What Is Personal Financing And How It Works

 

Want to renovate a home, start a business, or pay credit card bills? You may be planning to apply for personal financing.

However, you may not be so sure what it really is. There are many questions playing in your mind: What is the maximum amount available? What is the repayment period? Does the bank or financial institution require any collateral? Please read on to find out more.

Is it real?

Personal financing means where you can borrow a fixed amount of money from a financial institution for various purposes and agreed repayment terms complete with interest.

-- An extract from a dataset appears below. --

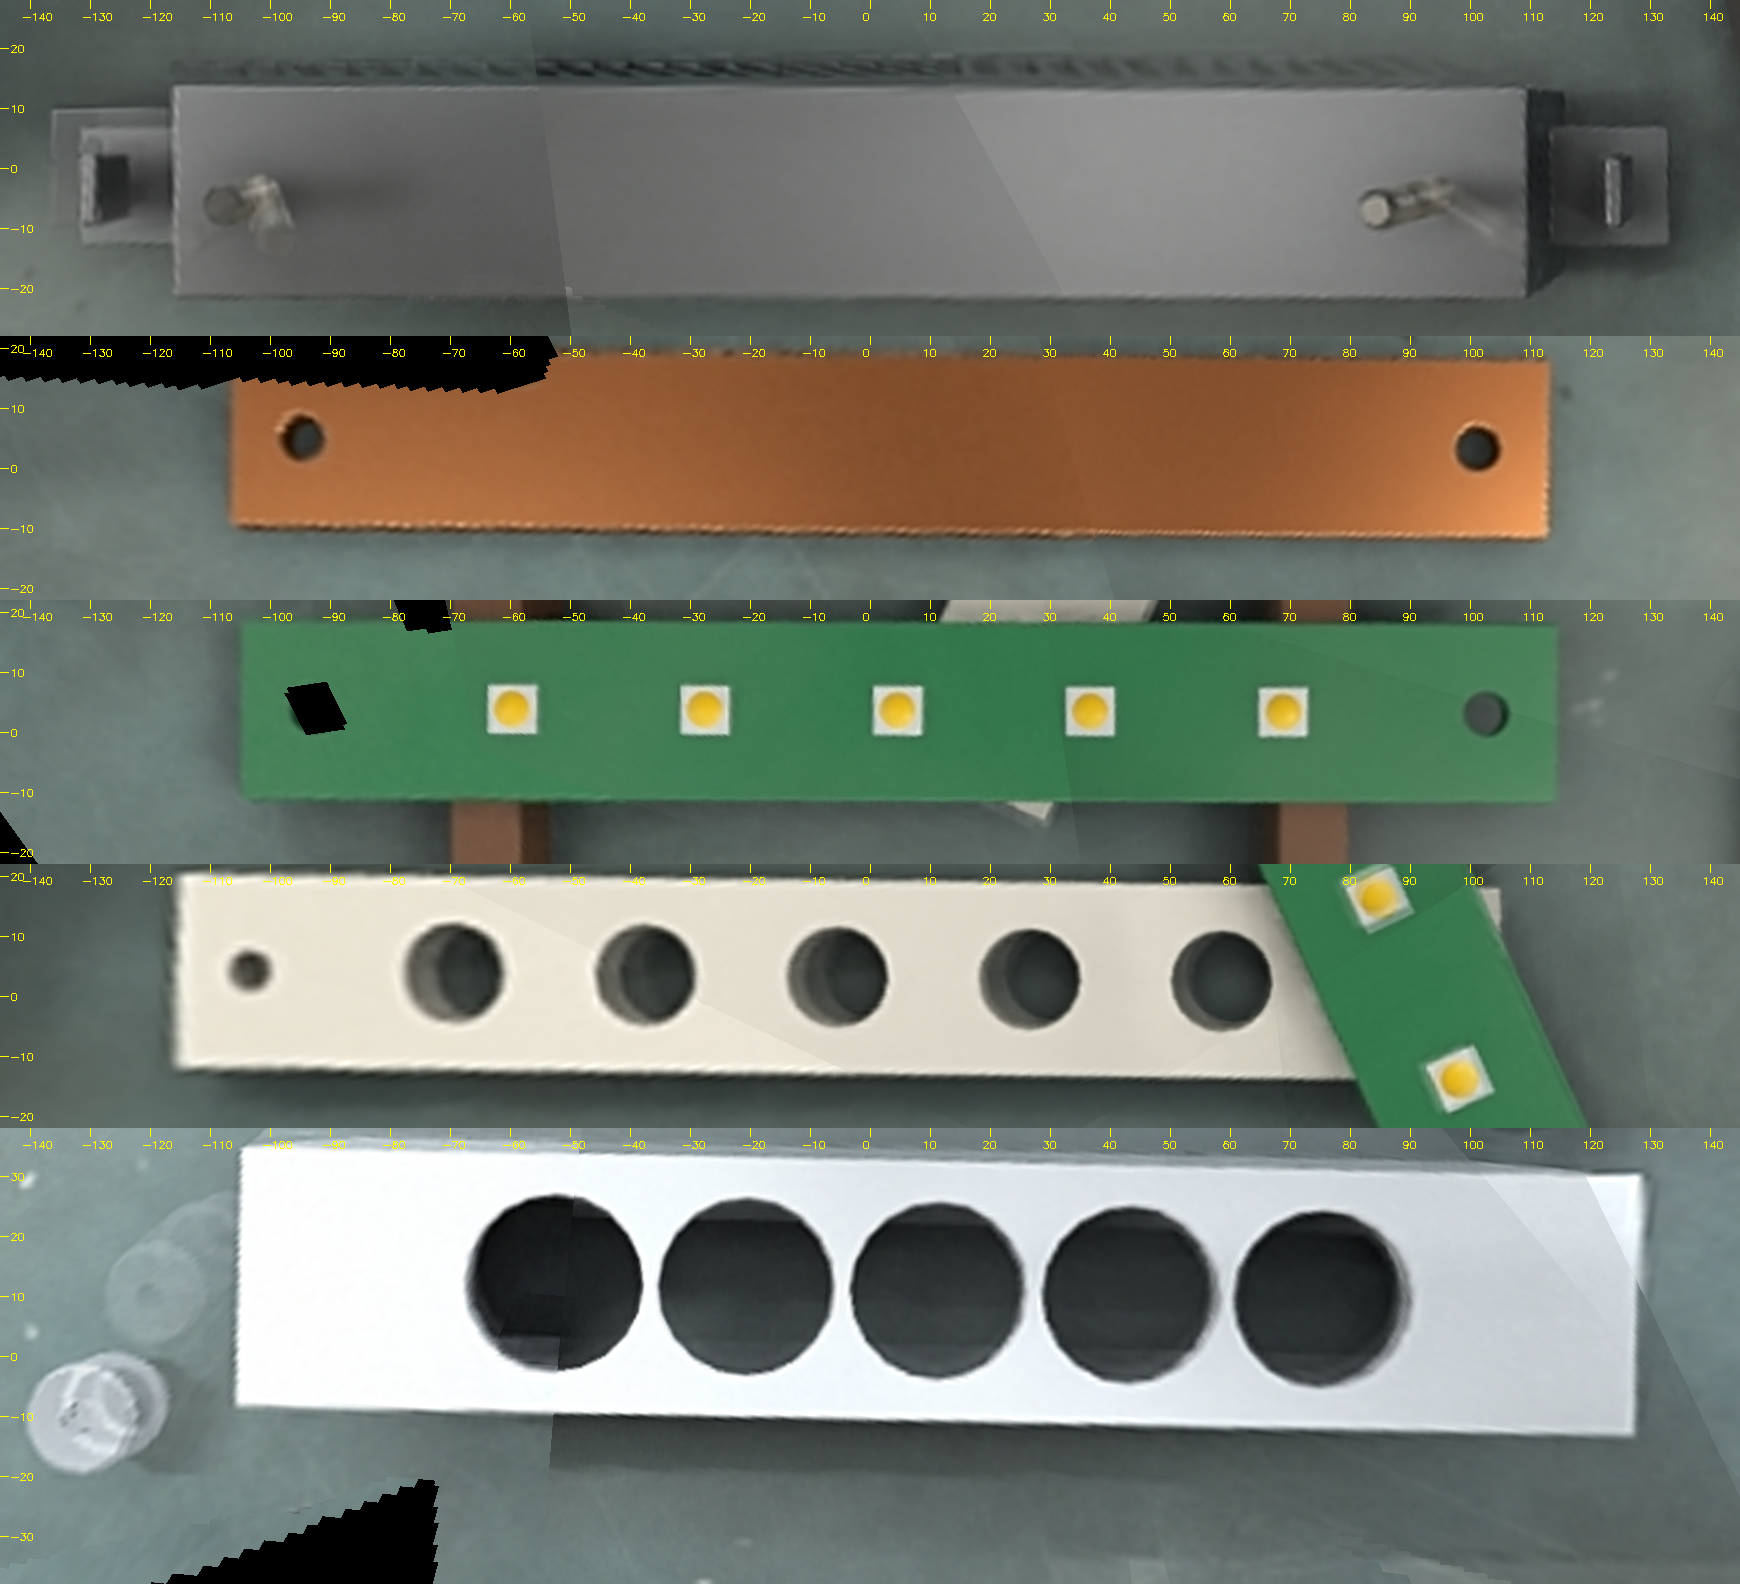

You might think, “It’s like other financial loans out there”. But in fact, it is not the same. If you look more closely at the details of personal financing, it actually illustrates the opposite.

For starters, personal financing is often in small or moderate amounts, if desired compared to home loans. Housing loans are set at a certain percentage based on the purchase price of the house, while personal financing is not fixed from RM2,000 to RM250,000.

Second, you do not need to provide various documents in support when you apply for personal financing and do not require any collateral as collateral. It is enough to provide a complete set of application documents and proof that you can afford to repay the financing.

Third, Malaysians can choose between conventional or shariah-compliant personal financing. Refunds with interest rate charges will be available for conventional personal financing, but shariah personal financing involves the financier buying a commodity on your behalf before you repay for the commodity over a period of time with a set profit rate. In addition, there is personal financing in Malaysia targeting those who serve the government, statutory bodies, or government-linked companies.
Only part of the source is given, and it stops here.